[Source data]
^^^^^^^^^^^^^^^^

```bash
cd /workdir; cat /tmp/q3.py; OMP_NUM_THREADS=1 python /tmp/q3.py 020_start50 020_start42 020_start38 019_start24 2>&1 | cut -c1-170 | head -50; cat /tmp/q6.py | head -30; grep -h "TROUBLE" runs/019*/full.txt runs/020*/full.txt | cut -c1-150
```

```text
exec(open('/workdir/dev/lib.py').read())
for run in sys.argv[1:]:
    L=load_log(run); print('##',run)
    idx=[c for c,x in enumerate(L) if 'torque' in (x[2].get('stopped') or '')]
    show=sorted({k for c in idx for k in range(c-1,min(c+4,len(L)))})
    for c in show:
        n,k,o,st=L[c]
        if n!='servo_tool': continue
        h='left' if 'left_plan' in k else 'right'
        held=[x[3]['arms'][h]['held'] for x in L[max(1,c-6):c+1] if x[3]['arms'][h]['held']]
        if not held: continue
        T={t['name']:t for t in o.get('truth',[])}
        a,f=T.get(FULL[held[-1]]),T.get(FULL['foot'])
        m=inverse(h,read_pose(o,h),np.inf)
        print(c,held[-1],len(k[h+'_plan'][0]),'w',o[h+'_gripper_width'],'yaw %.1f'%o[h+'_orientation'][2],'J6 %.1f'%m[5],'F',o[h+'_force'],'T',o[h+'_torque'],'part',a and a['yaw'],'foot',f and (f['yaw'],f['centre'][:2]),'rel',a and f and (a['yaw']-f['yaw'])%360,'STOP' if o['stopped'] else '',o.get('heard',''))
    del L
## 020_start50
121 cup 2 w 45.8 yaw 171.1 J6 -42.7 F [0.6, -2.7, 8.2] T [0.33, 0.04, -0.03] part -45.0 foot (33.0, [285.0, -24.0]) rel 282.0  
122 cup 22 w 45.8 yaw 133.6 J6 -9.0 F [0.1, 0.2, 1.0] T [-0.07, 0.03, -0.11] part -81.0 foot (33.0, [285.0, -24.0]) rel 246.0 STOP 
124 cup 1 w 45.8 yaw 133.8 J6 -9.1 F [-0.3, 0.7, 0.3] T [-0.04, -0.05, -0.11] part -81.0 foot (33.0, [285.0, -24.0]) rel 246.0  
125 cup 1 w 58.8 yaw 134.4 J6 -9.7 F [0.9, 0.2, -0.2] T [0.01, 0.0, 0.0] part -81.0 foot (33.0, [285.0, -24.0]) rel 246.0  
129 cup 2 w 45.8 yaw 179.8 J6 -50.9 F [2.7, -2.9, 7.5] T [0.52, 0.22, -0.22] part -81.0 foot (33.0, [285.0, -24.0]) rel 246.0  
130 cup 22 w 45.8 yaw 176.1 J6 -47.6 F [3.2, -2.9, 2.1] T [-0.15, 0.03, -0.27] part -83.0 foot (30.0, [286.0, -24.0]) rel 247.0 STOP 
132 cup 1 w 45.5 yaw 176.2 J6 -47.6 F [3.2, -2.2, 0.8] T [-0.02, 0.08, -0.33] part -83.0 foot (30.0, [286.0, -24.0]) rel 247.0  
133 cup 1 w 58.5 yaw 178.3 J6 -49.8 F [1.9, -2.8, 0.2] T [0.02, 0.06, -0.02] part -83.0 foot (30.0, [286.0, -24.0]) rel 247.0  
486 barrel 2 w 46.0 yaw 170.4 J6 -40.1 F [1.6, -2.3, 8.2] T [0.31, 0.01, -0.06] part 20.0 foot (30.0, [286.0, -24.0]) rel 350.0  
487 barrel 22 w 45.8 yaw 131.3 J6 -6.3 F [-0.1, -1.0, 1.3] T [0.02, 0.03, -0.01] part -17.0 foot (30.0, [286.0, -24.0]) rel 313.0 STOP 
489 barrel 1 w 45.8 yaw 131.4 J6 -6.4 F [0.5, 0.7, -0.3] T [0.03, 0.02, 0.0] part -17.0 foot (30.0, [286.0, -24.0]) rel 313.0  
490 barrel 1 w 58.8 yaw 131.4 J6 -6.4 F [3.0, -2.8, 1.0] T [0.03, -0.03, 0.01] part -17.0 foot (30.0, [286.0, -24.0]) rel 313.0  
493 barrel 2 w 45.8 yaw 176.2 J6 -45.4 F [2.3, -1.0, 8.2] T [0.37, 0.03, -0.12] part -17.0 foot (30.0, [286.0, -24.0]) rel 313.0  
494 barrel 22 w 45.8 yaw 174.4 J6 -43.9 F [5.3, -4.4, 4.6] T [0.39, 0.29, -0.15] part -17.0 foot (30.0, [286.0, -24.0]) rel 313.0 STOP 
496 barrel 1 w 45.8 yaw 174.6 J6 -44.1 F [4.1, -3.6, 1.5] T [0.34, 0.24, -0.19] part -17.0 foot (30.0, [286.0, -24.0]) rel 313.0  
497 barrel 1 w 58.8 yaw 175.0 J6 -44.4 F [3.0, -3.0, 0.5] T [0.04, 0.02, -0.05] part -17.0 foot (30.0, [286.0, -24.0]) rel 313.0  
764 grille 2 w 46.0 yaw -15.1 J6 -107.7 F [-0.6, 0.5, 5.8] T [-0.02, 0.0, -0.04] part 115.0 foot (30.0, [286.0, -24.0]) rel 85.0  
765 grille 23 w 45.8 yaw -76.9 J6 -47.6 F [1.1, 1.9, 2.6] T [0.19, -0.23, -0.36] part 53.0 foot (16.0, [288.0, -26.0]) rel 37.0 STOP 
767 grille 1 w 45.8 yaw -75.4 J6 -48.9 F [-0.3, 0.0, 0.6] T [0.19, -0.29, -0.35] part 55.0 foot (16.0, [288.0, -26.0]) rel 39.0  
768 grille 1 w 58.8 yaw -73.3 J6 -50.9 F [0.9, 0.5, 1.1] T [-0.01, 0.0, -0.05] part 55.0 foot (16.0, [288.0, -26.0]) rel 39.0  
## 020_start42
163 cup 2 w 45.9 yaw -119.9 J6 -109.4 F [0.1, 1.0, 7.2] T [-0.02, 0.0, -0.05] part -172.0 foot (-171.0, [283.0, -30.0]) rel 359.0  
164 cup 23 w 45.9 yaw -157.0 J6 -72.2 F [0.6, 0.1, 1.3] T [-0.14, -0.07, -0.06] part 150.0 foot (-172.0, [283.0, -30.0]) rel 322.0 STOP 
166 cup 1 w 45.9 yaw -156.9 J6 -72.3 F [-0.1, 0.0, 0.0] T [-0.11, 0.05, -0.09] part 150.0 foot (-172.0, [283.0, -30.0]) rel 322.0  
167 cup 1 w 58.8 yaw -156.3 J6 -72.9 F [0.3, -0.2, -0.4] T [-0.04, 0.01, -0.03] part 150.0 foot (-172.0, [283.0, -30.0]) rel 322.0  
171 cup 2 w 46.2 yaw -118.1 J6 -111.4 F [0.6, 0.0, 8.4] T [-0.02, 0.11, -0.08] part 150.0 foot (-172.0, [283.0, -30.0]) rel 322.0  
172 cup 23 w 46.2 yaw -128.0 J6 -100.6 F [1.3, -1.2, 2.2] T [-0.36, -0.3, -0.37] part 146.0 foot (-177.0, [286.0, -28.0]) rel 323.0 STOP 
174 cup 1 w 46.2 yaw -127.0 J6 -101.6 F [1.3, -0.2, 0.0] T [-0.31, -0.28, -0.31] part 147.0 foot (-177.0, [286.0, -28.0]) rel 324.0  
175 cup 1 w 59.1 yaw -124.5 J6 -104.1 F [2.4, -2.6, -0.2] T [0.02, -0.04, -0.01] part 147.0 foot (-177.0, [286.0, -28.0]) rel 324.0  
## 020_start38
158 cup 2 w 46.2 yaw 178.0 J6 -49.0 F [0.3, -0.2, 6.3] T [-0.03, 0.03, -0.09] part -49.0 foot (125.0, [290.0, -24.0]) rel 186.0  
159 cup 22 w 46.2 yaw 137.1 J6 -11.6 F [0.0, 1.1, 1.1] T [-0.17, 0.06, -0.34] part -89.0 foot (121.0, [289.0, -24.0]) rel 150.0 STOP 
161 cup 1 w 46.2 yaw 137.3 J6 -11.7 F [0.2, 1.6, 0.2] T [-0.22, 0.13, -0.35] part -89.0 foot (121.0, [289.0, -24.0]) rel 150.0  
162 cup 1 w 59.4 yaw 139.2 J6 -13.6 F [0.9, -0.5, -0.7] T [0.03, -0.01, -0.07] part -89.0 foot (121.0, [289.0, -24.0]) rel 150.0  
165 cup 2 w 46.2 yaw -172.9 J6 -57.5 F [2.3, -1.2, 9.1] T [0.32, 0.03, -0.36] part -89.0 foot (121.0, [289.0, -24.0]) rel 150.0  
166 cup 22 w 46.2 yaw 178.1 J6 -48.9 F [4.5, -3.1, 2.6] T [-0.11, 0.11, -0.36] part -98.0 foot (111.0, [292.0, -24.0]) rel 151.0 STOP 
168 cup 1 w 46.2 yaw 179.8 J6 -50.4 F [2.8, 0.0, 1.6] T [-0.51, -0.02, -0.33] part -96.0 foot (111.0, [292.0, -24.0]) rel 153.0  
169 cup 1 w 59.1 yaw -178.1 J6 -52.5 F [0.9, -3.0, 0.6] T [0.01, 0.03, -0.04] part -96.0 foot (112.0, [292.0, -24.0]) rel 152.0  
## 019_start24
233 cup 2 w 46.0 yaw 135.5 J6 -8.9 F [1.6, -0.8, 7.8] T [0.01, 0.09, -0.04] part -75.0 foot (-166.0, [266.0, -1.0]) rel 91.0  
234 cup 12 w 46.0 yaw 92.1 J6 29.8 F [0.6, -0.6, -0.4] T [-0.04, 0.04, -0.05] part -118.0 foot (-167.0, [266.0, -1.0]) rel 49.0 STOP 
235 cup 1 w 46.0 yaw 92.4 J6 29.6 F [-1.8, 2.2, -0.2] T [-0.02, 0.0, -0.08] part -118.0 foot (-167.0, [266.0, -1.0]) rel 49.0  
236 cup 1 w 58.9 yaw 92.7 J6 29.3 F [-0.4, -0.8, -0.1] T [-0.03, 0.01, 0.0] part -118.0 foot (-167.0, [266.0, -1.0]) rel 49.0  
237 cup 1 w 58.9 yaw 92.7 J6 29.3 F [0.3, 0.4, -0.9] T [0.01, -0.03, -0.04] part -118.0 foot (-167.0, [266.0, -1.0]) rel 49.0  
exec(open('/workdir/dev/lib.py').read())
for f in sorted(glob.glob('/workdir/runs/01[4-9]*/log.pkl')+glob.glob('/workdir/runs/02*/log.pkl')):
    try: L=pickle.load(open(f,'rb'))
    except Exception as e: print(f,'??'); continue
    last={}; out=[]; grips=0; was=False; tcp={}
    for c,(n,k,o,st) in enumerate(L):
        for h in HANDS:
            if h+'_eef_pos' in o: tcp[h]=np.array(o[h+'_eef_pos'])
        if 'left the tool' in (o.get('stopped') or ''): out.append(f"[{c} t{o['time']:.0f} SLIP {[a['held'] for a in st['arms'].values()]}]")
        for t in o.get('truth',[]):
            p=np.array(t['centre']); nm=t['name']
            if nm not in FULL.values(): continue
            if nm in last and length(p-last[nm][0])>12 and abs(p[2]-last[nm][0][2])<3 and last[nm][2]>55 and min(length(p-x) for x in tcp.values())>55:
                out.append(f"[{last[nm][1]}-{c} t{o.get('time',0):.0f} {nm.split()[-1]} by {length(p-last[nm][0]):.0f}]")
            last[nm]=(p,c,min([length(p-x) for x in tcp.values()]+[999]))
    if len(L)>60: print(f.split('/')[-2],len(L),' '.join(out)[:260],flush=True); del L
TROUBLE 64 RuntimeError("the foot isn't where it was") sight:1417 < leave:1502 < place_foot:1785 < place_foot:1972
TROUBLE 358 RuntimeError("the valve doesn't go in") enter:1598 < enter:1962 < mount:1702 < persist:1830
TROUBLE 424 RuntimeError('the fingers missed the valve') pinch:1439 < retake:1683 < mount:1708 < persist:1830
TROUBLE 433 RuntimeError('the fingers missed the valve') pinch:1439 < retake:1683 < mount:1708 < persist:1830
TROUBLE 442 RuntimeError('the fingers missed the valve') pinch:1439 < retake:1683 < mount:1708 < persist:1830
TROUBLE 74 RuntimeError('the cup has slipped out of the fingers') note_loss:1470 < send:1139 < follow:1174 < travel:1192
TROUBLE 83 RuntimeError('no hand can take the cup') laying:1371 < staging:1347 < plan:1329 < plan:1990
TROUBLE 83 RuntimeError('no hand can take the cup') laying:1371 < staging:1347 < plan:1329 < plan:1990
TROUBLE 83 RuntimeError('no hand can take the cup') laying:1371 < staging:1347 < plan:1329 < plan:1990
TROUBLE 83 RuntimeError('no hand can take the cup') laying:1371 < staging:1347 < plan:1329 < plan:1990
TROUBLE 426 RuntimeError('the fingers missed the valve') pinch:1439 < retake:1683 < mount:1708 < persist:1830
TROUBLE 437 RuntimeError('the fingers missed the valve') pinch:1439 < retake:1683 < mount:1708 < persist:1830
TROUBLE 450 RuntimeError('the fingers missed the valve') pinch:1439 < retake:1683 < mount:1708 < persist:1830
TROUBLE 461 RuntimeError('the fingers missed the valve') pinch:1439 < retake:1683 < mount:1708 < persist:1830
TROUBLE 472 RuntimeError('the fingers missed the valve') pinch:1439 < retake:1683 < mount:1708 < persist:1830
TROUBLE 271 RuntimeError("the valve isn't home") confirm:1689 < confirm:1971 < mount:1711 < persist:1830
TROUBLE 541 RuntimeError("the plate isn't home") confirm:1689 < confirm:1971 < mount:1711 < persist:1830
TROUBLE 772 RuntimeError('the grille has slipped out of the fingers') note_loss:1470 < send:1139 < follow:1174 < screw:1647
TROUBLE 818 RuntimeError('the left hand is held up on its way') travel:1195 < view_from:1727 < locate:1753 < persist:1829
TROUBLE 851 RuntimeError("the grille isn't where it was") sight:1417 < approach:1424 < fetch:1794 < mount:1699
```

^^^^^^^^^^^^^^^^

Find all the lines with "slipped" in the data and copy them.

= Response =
TROUBLE 74 RuntimeError('the cup has slipped out of the fingers') note_loss:1470 < send:1139 < follow:1174 < travel:1192
TROUBLE 772 RuntimeError('the grille has slipped out of the fingers') note_loss:1470 < send:1139 < follow:1174 < screw:1647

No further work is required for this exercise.